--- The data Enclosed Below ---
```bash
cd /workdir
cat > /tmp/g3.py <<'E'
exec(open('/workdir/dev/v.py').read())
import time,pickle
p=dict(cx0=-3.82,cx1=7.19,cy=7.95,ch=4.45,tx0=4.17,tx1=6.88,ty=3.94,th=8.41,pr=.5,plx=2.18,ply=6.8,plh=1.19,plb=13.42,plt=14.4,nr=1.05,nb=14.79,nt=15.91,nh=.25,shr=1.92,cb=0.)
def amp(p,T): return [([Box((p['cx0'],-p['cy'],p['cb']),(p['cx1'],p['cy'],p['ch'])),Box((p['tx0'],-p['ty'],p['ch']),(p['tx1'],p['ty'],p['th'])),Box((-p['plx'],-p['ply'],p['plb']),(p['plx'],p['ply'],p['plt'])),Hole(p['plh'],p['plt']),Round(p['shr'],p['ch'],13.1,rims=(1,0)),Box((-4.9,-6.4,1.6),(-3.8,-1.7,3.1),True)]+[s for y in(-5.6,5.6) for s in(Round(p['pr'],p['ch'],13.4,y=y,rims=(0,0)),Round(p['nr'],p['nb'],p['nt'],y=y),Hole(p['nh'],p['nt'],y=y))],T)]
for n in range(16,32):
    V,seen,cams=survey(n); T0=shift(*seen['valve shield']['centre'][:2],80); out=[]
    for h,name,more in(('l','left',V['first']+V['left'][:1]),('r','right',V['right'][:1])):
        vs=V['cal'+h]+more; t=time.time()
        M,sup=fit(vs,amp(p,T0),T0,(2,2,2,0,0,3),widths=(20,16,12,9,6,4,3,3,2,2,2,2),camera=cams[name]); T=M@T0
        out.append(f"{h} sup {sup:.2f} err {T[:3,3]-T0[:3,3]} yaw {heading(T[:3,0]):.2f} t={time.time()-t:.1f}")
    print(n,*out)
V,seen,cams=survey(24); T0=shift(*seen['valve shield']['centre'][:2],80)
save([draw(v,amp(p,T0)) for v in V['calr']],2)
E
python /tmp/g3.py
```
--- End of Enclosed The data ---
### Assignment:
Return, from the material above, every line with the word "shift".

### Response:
    V,seen,cams=survey(n); T0=shift(*seen['valve shield']['centre'][:2],80); out=[]
V,seen,cams=survey(24); T0=shift(*seen['valve shield']['centre'][:2],80)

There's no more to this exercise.